Energy conservation is a key principle in physics, particularly in systems where rolling motion is involved. In this exercise, the marble sets off from the top of the bowl with maximum potential energy, which can be expressed as \(mgh\), where \(m\) is the marble's mass and \(h\) is the initial height. As it rolls down the rough side, this potential energy is converted into kinetic energy. Conservation of energy ensures that the total energy remains constant, thus the sum of translational and rotational kinetic energies at the bottom equals the initial potential energy.

• The translational kinetic energy is \(\frac{1}{2}mv^2\)
• The rotational kinetic energy is \(\frac{1}{2}I\omega^2\)

The marble conserves its total mechanical energy, meaning any transformations between different forms of energy don't involve a net loss or gain. This helps calculate the maximum height the marble reaches on the smooth side.

Rotational kinetic energy is crucial to understanding rolling motion. It's the component of energy due to the object's rotation and is expressed in the form \(\frac{1}{2}I\omega^2\), where \(I\) is the moment of inertia and \(\omega\) is the angular velocity. For the marble rolling down the rough side, both translational and rotational kinetic energies play a role. When the marble reaches the bottom of the bowl, it has attained its maximum kinetic energy, both translational and rotational. The energy equations at this point demonstrate that rotational energy significantly contributes to the total kinetic energy, influencing the motion on the rough surface. This energy split becomes evident when comparing the height reached on the smooth side versus both sides being rough.

The moment of inertia is critical in calculating rotational kinetic energy, particularly in rolling objects like the marble in this exercise. It's a measure of an object's resistance to angular acceleration about a particular point. For a uniform sphere, like the marble, the formula is \(I = \frac{2}{5}mr^2\). This formula accounts for the distribution of mass around the rotational axis. When the marble rolls without slipping, the relationship between linear velocity \(v\) and angular velocity \(\omega\) is described by \(v = r\omega\), creating a connection between rotational behavior and linear movement. By understanding and applying the moment of inertia, one can deeply analyze how the marble's movement and kinetic energies are influenced during the exercise.

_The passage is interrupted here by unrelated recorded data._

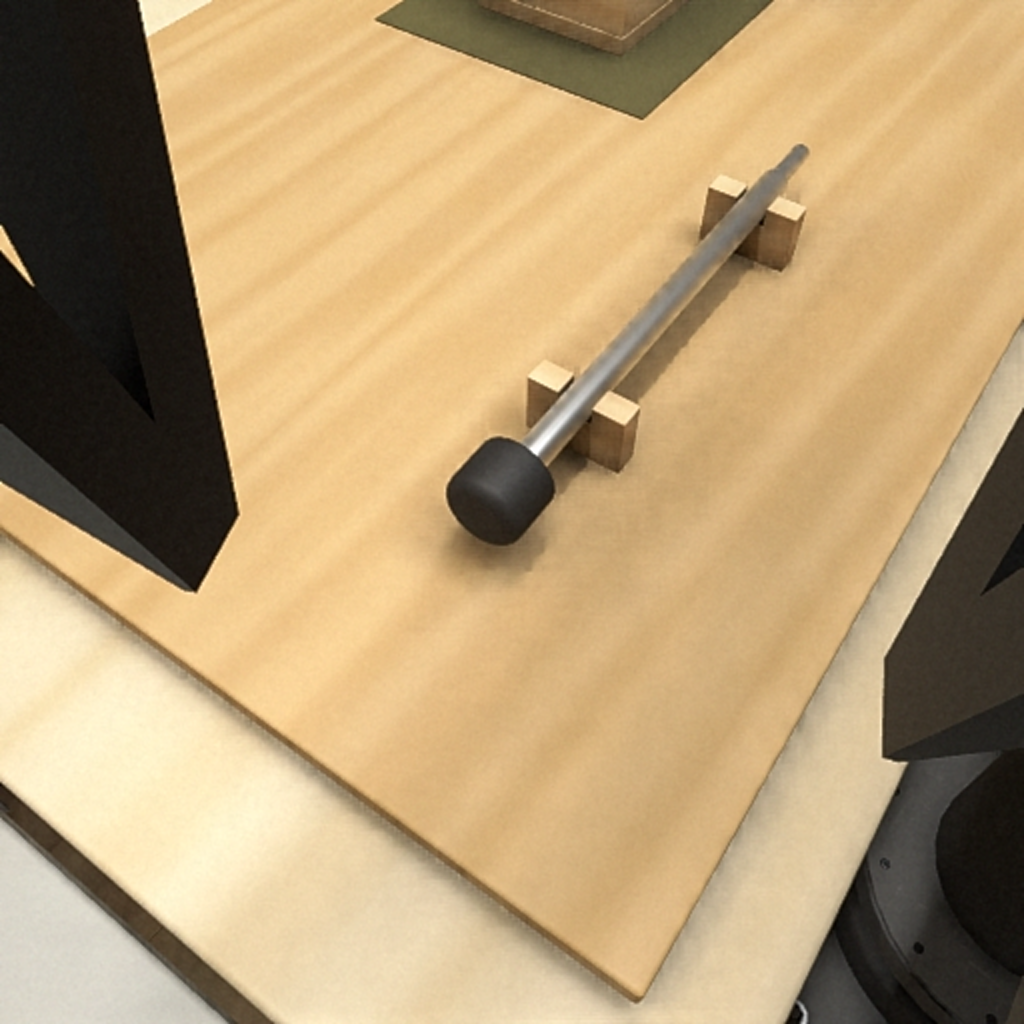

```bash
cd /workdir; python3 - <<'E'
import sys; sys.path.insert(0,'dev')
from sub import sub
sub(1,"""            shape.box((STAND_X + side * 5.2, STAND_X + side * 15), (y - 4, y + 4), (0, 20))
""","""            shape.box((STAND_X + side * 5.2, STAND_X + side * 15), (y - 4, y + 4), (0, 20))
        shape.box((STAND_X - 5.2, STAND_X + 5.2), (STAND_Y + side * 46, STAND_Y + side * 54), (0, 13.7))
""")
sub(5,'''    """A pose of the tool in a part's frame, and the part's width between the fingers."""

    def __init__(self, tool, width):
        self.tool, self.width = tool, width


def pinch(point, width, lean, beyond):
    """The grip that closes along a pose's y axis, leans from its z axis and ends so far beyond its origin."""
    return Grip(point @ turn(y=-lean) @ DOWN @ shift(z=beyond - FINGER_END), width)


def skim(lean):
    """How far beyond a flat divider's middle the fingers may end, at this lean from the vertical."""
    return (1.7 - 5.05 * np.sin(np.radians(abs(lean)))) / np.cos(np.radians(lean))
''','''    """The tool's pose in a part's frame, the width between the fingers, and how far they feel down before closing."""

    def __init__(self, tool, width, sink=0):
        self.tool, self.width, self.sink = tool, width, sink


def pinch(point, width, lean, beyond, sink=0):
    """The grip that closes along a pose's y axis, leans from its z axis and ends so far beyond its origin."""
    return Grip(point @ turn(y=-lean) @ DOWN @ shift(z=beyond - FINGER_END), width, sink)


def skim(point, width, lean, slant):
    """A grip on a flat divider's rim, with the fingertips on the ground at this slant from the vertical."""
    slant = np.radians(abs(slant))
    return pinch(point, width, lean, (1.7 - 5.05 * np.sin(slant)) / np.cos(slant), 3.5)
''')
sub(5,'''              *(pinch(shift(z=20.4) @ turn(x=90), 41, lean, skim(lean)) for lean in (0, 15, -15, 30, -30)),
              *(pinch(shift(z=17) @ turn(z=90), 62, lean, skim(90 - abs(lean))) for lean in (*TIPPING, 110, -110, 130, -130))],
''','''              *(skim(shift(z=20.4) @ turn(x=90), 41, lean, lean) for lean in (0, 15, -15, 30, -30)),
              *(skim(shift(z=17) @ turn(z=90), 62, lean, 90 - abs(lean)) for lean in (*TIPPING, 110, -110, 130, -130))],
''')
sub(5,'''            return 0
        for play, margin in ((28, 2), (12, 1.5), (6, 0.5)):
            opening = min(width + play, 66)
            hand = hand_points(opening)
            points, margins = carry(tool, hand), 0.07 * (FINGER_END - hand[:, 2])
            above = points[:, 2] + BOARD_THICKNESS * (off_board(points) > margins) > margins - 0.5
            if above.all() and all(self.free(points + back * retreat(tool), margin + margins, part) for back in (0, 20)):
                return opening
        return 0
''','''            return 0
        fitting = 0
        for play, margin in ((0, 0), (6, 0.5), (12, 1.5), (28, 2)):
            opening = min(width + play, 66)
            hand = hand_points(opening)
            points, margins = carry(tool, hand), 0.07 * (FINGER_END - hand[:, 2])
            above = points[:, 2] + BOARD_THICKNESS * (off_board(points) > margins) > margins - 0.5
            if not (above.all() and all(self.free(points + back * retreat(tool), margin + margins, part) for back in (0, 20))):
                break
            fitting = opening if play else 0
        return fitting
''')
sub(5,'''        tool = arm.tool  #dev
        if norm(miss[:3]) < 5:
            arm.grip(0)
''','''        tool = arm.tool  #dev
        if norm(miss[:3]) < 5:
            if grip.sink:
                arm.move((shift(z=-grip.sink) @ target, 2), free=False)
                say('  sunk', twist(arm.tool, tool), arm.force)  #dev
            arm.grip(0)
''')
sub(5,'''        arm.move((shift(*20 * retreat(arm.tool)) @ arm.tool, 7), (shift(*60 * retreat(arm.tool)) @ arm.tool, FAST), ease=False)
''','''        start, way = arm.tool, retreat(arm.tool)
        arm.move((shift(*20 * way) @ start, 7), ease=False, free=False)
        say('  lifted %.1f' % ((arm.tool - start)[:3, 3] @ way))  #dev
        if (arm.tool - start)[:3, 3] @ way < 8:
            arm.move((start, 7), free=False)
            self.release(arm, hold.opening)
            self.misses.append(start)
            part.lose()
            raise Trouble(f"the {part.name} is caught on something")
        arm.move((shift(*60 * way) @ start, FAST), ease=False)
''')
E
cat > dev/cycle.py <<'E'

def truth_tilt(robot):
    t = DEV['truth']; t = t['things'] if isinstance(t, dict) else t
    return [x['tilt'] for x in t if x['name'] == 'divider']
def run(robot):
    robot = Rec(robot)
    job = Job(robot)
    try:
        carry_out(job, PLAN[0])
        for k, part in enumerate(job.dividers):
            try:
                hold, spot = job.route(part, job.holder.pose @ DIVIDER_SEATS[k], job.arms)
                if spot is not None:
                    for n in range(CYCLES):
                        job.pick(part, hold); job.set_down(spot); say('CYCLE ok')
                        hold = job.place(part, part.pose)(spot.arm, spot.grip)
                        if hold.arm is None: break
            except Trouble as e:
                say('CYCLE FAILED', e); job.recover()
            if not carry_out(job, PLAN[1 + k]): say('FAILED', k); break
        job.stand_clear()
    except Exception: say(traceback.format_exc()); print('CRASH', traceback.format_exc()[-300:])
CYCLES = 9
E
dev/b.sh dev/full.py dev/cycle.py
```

In rolling motion scenarios, the non-slip condition ensures that a point on a rolling object's surface is momentarily at rest when in contact with the surface it's rolling on. This exercise highlights the non-slip condition on the rough side of the bowl, where friction plays a vital role. Friction here allows the marble to roll without sliding, ensuring a relationship between translational and rotational motions. The non-slip condition can be mathematically expressed as \(v = r\omega\), providing a link between the marble's linear speed and its rotational speed. This condition is crucial as it dictates how energy is conserved and transferred between different forms, determining the extent of rotational and translational kinetic energy conversion. Understanding how the non-slip condition functions aids in predicting the marble's behavior, height, and energy transformation while rolling on the rough and smooth sides.